Die sechs wichtigsten Innovationen des neuen Ottomotors von VW

Volkswagen hat auf dem 37. Internationalen Wiener Motorensymposium im Frühjahr seine neueste Ottomotoren-Generation, den sogenannten EA211 TSI evo präsentiert. Erster Motor dieser zukünftigen Baureihe ist der 1,5-l-TSI, der Ende 2016 zunächst mit Leistungen von 96 kW und 110 kW in Serie kommt. KRAFTHAND erklärt, mit welchen Highlights sich das neue Aggregat von den Vorgängermotoren abhebt.

Technikbausteine des EA211 TSI evo, VW
Der 1,5-l-TSI-evo-Motor kommt Ende 2016 zunächst mit den Leistungsstufen 96 und 110 kW. Bilder: Volkswagen

Bei der Entwicklung des neuen 1,5-l-Ottomotors, dem EA211 TSI evo, hat Volkswagen nicht nur marginale, sondern einige erhebliche Neuerungen einfließen lassen – im Vergleich zu den Vorgängertriebwerken, bei denen schon Features wie Einfach- und Doppelaufladung, integrierte Ladeluftkühlung, integrierter Abgas krümmer mit thermodynamischen Vorteilen oder eine Zylinderabschaltung vorhanden sind.

Bei der 4. Generation der TSI-Einspritzanlage beträgt der Einspritzdruck 350 bar.

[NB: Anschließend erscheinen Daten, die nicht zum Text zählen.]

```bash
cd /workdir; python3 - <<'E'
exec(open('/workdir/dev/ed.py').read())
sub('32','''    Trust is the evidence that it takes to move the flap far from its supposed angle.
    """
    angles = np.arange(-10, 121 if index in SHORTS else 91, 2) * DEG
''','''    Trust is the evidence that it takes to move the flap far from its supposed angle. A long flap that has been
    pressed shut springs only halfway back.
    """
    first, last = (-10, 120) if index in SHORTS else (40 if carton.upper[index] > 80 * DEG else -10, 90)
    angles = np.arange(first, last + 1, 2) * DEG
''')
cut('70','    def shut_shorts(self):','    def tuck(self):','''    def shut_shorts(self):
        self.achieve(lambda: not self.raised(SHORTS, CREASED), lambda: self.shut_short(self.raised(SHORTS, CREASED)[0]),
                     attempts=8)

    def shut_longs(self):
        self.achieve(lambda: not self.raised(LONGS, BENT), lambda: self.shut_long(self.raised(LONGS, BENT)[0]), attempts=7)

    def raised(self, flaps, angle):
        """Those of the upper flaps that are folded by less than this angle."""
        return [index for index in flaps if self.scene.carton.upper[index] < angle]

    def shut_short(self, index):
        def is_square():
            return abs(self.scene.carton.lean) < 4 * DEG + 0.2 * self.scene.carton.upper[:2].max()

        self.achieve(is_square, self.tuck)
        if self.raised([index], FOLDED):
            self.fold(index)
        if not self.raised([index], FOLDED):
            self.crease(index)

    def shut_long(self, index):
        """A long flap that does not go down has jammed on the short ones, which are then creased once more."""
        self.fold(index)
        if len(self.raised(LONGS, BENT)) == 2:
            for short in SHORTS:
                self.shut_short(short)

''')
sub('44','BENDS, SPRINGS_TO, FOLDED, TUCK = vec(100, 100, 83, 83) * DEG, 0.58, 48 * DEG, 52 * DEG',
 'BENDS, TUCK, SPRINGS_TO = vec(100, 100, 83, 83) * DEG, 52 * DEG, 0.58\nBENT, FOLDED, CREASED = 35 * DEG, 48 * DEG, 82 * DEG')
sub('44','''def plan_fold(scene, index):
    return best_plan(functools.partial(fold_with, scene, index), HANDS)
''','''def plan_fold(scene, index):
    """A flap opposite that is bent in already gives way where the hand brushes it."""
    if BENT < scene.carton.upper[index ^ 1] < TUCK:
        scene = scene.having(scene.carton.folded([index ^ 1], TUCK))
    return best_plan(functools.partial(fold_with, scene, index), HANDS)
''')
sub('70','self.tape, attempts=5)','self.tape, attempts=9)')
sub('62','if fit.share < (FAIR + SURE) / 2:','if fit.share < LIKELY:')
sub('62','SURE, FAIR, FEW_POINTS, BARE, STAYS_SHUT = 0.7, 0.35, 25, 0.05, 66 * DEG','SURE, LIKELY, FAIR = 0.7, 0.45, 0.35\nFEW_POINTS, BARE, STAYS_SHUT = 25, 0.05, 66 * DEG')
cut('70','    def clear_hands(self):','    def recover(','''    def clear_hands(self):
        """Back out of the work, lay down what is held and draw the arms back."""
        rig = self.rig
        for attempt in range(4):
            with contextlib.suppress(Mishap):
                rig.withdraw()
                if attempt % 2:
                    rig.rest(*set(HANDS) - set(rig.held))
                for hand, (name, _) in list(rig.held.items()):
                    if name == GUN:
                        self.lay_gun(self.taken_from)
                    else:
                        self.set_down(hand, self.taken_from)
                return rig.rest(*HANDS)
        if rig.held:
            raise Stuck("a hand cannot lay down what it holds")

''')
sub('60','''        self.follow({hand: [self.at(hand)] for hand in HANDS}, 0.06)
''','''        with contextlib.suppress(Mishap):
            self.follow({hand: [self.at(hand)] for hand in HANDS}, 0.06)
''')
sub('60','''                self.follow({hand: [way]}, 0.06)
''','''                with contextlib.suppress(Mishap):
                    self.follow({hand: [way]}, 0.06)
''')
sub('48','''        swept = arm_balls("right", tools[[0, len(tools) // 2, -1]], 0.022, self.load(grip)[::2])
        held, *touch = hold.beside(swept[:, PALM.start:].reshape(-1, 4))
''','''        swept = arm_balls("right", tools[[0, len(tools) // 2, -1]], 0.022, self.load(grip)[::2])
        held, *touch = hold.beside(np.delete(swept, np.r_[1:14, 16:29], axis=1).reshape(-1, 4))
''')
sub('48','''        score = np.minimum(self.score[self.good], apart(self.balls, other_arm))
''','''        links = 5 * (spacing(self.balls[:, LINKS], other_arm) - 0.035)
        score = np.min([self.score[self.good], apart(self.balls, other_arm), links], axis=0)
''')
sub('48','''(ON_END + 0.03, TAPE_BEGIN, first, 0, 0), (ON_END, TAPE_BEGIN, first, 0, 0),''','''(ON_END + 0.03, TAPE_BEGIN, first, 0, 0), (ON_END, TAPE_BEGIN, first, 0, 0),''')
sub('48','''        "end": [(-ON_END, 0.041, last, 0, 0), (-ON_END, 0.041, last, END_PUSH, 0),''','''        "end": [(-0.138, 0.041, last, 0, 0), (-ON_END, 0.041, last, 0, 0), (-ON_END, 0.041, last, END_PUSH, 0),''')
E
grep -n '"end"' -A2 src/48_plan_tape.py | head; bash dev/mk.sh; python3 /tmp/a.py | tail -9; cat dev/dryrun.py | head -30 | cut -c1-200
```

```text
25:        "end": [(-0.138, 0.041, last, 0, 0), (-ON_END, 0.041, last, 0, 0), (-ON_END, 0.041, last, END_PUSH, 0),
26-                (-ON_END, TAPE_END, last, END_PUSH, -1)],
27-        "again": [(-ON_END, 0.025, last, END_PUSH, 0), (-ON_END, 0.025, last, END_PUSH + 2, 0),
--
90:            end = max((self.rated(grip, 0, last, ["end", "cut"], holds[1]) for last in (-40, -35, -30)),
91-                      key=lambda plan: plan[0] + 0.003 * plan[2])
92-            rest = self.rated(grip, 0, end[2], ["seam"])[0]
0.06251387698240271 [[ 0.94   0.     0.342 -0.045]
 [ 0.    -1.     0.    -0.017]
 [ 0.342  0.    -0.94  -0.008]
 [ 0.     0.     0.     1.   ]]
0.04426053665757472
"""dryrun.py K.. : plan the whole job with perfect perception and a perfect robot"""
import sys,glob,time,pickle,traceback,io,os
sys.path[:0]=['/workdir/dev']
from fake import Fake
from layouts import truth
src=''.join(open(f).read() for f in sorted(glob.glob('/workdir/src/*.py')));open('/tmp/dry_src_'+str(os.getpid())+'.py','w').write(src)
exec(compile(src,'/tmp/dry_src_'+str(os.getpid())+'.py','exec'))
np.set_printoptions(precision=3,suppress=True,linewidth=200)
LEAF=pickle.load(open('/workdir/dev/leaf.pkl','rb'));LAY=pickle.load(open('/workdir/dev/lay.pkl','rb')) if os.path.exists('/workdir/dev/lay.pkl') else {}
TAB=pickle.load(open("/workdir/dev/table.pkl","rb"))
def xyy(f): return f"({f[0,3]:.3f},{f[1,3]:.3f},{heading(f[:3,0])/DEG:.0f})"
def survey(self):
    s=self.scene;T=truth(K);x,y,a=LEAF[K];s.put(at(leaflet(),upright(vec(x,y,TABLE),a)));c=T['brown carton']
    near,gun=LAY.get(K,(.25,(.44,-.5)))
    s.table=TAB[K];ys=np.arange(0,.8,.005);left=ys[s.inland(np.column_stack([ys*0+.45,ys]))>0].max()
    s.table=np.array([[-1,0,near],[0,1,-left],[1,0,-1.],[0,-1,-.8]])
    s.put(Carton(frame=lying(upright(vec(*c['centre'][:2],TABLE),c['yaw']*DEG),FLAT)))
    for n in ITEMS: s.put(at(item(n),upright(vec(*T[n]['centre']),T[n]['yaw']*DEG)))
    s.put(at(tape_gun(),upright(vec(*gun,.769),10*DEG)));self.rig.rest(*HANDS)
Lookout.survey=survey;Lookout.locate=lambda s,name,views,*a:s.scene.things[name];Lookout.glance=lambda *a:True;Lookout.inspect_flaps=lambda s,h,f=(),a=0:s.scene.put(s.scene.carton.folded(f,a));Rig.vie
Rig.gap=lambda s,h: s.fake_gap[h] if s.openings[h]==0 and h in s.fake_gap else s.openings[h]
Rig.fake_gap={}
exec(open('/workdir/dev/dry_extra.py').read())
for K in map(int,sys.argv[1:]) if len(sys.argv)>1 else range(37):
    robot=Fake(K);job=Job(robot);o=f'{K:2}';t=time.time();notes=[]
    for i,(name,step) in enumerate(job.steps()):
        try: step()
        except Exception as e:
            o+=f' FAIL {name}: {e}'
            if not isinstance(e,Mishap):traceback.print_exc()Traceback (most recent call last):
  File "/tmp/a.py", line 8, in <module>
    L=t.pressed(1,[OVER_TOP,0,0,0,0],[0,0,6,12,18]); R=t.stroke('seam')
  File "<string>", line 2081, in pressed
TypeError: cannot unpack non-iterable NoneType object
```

Mit der neuesten Motorengeneration geht Volkswagen viel weiter. Es kommen neue Technikbausteine zum Tragen, die dem EA211 TSI evo zu Wirkungsgradvorteilen von bis zu 10 Prozent gegenüber dem bisherigen 1,4-l-TSI (92 kW) verhelfen sollen. Dadurch sind Verbrauchsverbesserungen in breiten Bereichen des motorischen Kennfelds zu verbuchen. Volkswagen zufolge hat das nicht nur Kraftstoffeinsparungen unter Prüfstandsbedingungen zur Folge, sondern zeigt auch Wirkung im automobilen Alltag der Kunden. Im Einzelnen kommen folgende neue/überarbeitete Technologien für mehr Kraftstoffeffizienz zum Einsatz:

    • Miller-Brennverfahren mit einem hohen Verdichtungsverhältnis von 12,5 : 1
    • Turbolader mit variabler Turbinengeometrie (VTG)
    • Common-Rail-Einspritzanlage mit bis zu 350 bar Druck
    • weiterentwickeltes Thermomanagement
    • Zylinderabschaltung ACT
    • APS-beschichtete Zylinderlaufbahnen (atmosphärisches Plasmaspritzen).
VTG-Turbolader, VW
Nicht mehr nur für Dieselmotoren: der VTG-Turbolader, den Volkswagen dank spezieller Anpassungen jetzt erstmals bei einem Ottotriebwerk in Großserie einsetzt.

Im Detail bedeutet das

Die Laufbuchsen im Aluminium-Zylindergehäuse werden bei der Leistungsvariante mit 110 kW im APS-Verfahren (atmosphärisches Plasmaspritzen) beschichtet. Durch die Verwendung eines feinkörnigen Spritzpulvers entstehen in Kombination mit einer dafür optimierten Honung kleine Schmiertaschen, die reibungs- und verschleißarmes Gleiten der Kolbenringe gewährleisten. Weitere Vorteile dieser Lösung sind die erhöhte Wärmeabfuhr im Vergleich zu Grauguss, die dadurch gesteigerte Klopffestigkeit bei der Verbrennung und die verbesserte Korrosionsbeständigkeit gegenüber Schlechtkraftstoffen. Auch beim hybridtypischen Zustart des kalten Motors unter höherer Last erweist sich die APS-Technologie als besonders verschleißresistent, so Volkswagen.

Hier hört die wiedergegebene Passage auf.